FIG. 1 is a front elevation view, partially in cross-section, of a molten metal pump in accord with the present invention;

FIG. 2 is a side elevation view, also partially in cross-section, of Fig. 1;
FIG. 3 is a front elevation view, partially in cross-section, of the rod of Fig. 1;

FIG. 4 is a front elevation view, in cross-section, of the inventive sheath of Fig. 1;

6a FIG. 5 is a front elevation view, in cross-section, of an alternative post embodiment;

FIGS. 6, 7 and 8 are front elevation views, in cross-section, of alternative post and base seating arrangements;

FIG. 9 is a front elevation view, in cross-section, of a segmented post design;

FIG. 10 is a front elevation view, in cross-section, of an alternative segmented sheath design;

FIG. 11 is an exploded side elevation view, in cross-section, of an alternative post/base joining arrangement;

FIG. 12 is an exploded view of section A of Fig. 11 showing the fluid tight joint;

FIGS. 13 and 14 provide alternative base and post joining mechanisms;
FIG. 15 is a top view of the base and post of Fig. 14 with their eccentric diameters aligned to allow insertion of post into base;

FIG. 16 is a top view of the base and post of Figs. 14 and 15 with the post rotated to misaligned diameters to achieve a locking arrangement; and FIG 17 is a front elevation view, partially in cross-section, of a shaft impeller arrangement of the present invention.

. 20 Detailed Description of the Invention Reference will now be made in detail to the present preferred embodiment of the invention, an example of which is illustrated in the accompanying drawings.
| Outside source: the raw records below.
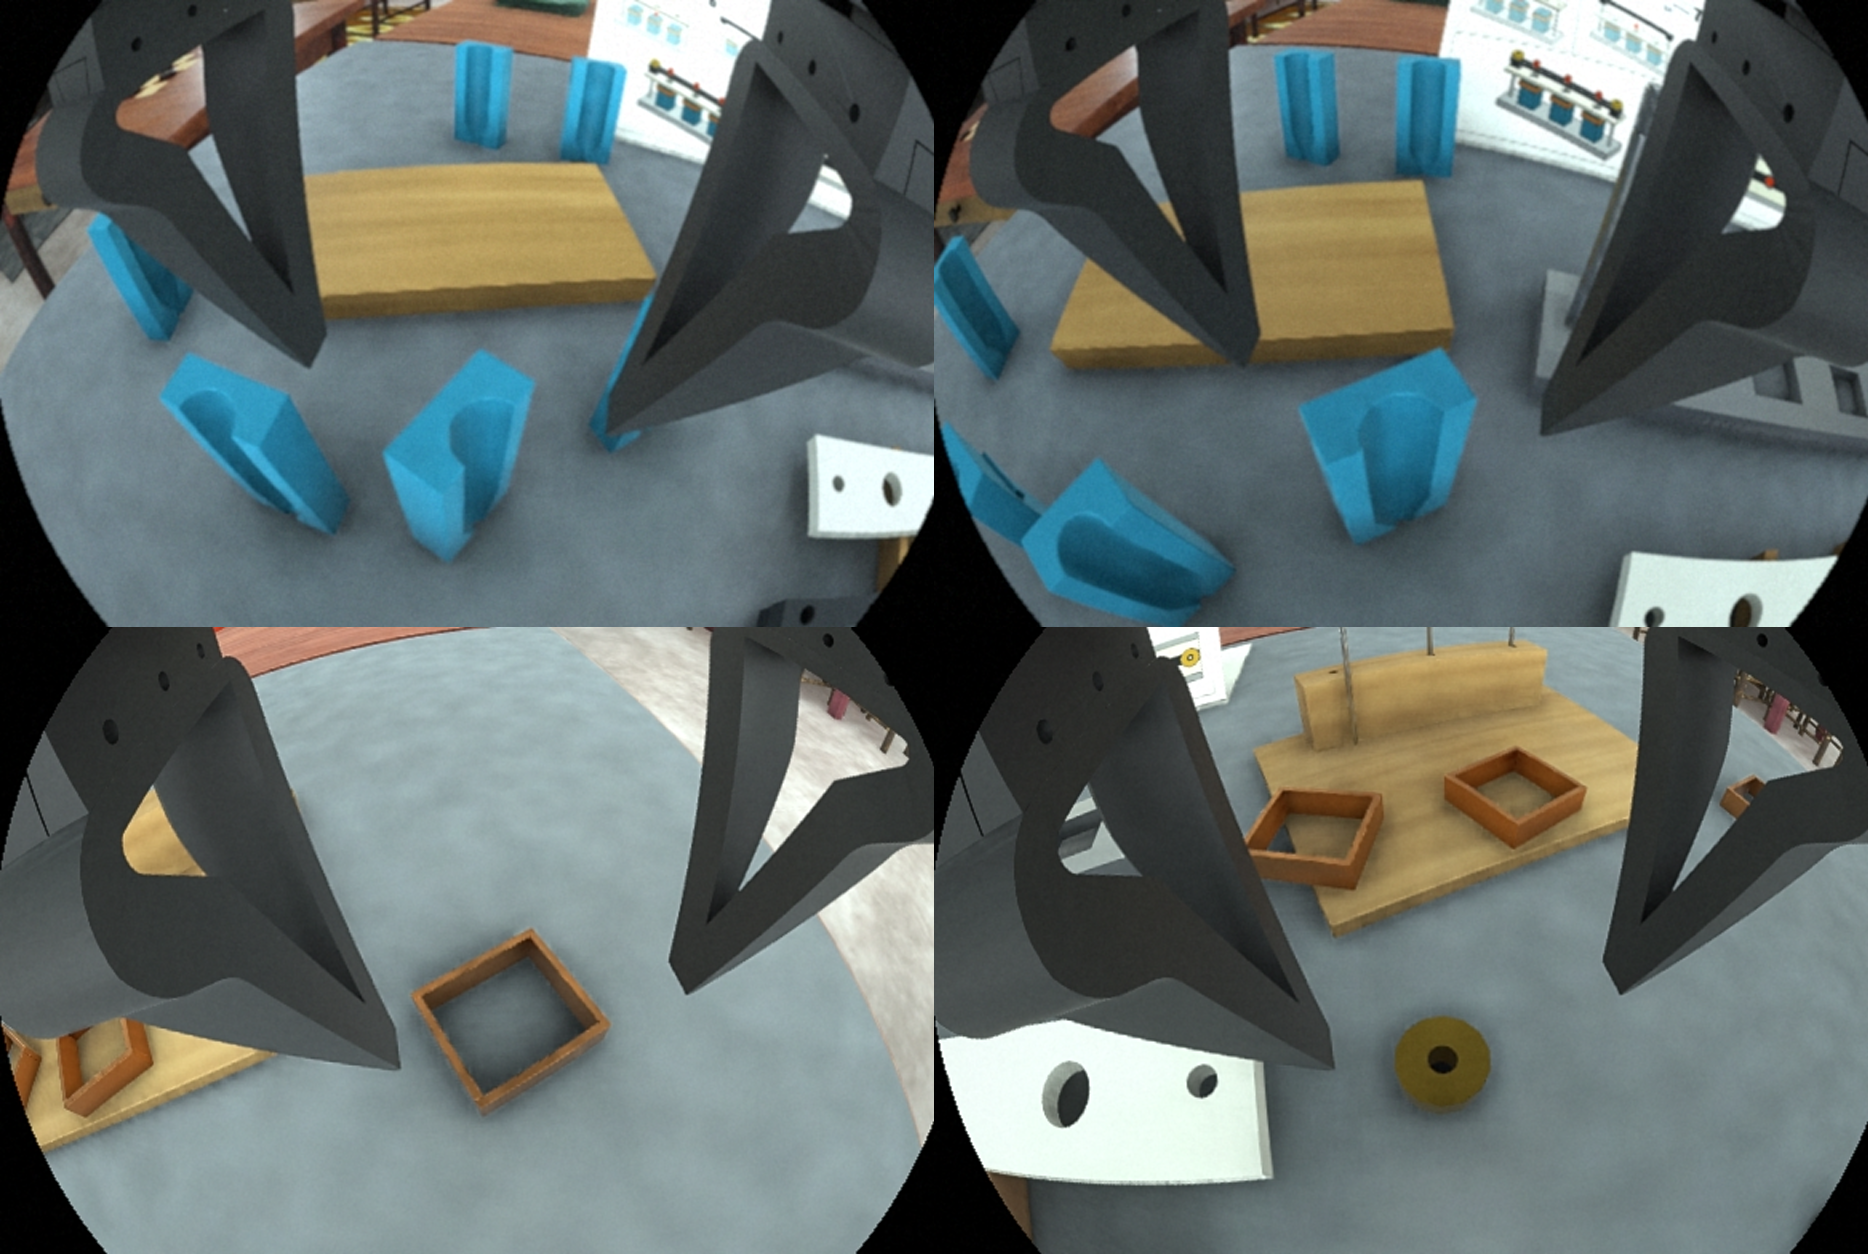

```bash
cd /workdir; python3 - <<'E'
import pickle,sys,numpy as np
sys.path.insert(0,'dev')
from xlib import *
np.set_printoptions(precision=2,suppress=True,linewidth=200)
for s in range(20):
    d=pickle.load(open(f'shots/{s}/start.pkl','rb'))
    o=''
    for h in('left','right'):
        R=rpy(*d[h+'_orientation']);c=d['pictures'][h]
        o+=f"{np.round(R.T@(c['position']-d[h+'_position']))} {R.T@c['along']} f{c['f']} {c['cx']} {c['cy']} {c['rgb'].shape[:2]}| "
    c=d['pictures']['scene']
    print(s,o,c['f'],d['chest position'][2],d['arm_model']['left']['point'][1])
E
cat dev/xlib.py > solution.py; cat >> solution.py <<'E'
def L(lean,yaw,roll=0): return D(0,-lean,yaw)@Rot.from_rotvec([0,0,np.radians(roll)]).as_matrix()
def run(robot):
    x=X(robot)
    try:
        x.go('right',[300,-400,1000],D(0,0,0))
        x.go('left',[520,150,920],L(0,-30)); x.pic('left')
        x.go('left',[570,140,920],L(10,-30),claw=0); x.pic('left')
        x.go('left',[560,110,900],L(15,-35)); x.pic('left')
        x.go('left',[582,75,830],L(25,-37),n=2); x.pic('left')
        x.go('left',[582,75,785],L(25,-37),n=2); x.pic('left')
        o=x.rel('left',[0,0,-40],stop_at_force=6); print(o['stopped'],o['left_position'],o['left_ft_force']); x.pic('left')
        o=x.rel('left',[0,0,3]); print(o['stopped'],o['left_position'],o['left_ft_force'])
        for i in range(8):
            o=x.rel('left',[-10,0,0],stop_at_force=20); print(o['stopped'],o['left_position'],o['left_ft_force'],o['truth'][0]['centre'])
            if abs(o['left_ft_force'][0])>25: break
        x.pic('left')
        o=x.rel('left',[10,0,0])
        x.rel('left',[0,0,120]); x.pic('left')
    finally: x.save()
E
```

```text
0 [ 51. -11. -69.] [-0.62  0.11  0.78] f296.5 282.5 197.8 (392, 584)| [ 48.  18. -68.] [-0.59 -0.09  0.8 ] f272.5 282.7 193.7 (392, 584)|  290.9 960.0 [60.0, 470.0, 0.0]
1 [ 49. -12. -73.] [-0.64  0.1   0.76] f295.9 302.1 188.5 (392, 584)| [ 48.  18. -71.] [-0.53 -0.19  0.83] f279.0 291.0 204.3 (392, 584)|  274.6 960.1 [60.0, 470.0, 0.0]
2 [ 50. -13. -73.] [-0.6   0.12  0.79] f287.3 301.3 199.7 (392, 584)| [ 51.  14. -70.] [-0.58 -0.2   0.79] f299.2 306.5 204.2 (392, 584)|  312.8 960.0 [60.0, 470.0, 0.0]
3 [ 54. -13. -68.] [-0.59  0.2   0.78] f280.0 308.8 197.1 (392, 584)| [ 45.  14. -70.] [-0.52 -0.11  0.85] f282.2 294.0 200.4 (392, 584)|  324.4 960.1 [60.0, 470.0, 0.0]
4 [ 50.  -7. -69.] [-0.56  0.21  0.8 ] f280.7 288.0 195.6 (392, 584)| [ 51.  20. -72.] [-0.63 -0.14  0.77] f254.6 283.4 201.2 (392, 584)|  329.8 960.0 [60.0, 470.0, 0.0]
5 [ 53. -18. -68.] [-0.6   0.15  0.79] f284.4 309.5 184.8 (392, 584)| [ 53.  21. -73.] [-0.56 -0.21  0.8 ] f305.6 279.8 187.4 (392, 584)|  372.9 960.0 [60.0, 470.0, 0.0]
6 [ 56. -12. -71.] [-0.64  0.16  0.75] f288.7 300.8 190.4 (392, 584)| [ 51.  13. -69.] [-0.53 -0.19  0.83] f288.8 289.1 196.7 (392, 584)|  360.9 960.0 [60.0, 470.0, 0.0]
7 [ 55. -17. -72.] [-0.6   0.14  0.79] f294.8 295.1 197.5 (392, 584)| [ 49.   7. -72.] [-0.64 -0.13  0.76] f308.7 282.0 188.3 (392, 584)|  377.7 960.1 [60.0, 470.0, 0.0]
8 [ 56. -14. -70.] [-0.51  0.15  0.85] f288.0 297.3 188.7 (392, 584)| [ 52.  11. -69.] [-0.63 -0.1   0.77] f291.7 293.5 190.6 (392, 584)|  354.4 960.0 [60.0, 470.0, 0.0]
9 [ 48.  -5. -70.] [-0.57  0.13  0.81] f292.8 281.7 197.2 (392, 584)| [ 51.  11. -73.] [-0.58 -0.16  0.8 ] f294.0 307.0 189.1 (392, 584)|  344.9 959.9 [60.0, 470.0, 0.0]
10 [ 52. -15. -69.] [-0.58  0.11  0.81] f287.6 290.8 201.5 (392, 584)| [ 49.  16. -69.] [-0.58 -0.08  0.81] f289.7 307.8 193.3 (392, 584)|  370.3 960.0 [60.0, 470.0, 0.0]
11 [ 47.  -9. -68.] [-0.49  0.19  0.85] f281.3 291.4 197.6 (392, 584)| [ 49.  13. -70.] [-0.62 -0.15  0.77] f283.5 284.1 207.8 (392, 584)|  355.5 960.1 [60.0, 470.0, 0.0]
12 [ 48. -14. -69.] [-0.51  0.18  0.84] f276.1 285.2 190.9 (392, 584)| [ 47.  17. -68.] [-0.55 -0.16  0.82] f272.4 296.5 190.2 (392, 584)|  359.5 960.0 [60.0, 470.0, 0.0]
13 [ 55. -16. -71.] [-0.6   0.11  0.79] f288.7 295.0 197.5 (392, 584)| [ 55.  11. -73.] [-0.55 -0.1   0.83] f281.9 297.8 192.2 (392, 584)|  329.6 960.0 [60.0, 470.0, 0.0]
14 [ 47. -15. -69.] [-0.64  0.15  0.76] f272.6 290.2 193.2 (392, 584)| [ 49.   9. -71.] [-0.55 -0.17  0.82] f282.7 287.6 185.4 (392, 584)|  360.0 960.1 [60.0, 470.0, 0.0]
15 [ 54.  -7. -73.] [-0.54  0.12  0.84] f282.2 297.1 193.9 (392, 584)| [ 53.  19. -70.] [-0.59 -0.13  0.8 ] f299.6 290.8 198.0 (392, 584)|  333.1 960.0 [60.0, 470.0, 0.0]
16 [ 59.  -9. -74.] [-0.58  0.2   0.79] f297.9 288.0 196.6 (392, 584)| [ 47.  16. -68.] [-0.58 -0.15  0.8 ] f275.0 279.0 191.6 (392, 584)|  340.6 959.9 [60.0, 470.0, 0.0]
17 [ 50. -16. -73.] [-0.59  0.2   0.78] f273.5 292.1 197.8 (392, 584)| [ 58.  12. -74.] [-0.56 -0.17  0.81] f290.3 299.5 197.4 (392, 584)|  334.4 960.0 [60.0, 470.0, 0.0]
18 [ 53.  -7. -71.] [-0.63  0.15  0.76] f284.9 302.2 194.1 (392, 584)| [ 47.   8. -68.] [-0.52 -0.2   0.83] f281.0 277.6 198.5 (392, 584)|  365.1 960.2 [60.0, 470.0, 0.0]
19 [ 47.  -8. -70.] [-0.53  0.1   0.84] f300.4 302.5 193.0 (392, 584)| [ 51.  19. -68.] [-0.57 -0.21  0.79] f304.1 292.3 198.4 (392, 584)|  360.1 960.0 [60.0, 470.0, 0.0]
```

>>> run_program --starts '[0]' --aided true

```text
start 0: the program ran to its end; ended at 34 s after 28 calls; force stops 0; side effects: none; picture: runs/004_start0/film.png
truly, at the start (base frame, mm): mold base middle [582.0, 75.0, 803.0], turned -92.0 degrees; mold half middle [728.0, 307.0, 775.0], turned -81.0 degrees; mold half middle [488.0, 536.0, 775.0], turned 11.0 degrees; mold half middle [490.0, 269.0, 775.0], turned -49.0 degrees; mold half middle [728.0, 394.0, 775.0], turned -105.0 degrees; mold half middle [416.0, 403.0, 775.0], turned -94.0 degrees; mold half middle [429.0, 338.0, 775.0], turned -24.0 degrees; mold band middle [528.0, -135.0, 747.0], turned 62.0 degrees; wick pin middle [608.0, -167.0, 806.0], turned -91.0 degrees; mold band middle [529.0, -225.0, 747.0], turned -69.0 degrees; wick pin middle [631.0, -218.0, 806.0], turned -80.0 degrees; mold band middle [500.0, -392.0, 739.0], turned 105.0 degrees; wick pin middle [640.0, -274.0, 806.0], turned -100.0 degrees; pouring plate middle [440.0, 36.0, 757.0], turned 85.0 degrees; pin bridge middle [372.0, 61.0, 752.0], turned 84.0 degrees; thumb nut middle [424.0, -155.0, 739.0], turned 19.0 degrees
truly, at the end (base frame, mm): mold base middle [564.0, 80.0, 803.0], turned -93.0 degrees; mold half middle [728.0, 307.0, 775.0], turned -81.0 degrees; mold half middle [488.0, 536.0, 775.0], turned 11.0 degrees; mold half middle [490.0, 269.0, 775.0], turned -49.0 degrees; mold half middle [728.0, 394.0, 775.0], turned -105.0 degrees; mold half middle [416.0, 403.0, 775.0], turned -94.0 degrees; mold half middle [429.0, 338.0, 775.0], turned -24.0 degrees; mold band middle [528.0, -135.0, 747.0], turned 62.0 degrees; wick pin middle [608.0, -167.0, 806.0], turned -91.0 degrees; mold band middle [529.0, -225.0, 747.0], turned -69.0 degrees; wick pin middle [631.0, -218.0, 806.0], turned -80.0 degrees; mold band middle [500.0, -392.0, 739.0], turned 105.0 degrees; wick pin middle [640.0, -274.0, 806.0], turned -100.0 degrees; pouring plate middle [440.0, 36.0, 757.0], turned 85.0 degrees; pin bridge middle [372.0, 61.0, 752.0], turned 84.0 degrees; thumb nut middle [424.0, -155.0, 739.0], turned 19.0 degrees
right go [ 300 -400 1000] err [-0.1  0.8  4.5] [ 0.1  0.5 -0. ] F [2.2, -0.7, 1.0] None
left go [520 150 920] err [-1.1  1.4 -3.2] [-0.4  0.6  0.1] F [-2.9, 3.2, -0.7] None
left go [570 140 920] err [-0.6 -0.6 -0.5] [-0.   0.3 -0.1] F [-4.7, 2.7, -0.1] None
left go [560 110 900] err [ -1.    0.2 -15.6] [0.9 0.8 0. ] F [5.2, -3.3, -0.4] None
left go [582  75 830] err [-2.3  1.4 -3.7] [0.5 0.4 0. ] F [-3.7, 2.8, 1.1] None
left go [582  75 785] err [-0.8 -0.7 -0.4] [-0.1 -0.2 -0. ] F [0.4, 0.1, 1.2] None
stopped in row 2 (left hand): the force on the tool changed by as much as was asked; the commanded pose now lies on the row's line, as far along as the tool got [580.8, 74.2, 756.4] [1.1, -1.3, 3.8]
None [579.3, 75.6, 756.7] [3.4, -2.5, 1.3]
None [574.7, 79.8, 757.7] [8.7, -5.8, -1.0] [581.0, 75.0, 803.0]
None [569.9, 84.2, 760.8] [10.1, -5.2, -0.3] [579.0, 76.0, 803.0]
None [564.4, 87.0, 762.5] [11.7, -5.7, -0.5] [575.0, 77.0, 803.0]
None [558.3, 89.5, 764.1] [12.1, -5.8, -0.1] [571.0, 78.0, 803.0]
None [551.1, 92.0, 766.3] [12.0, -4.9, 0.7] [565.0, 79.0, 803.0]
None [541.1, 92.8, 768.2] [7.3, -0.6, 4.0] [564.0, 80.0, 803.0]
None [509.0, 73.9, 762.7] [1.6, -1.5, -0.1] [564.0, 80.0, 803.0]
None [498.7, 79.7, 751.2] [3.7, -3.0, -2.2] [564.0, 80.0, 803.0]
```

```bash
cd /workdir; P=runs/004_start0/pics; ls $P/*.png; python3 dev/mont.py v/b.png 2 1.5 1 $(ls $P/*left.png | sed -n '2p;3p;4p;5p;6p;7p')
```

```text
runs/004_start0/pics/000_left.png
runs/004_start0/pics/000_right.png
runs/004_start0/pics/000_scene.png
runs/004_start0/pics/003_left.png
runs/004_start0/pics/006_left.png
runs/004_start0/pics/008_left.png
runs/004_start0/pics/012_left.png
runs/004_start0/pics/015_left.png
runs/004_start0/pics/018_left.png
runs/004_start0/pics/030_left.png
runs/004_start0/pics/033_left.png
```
While the invention will be described in connection with a preferred embodiment, it will be understood that it is not intended to limit the invention to that embodiment. On the contrary, it is intended to cover all alternatives, modifications and equivalents as may be included within the spirit and scope of the invention defined by the appended claims.

Referring now to Figs. 1 and 2, molten metal transfer pump I is provided. The molten metal pump includes a base assembly 3 having a pumping chamber 5 with an impeller 7 disposed therein. Bearing rings 9 provide mating surfaces between the impeller 7 and the base assembly 3. Rotation of the impeller 7 forces molten metal 11 through outlet 13 and up riser tube 15 for transport to another location.

Rotation of impeller 7 is achieved when motor 17 rotates shaft 19 by turning shaft coupling 21 provided therebetween. The motor is positioned above the base assembly 3 on a platform assembly 22 having an insulation layer 23, a motor mount bracket 25 and a motor mount plate 26.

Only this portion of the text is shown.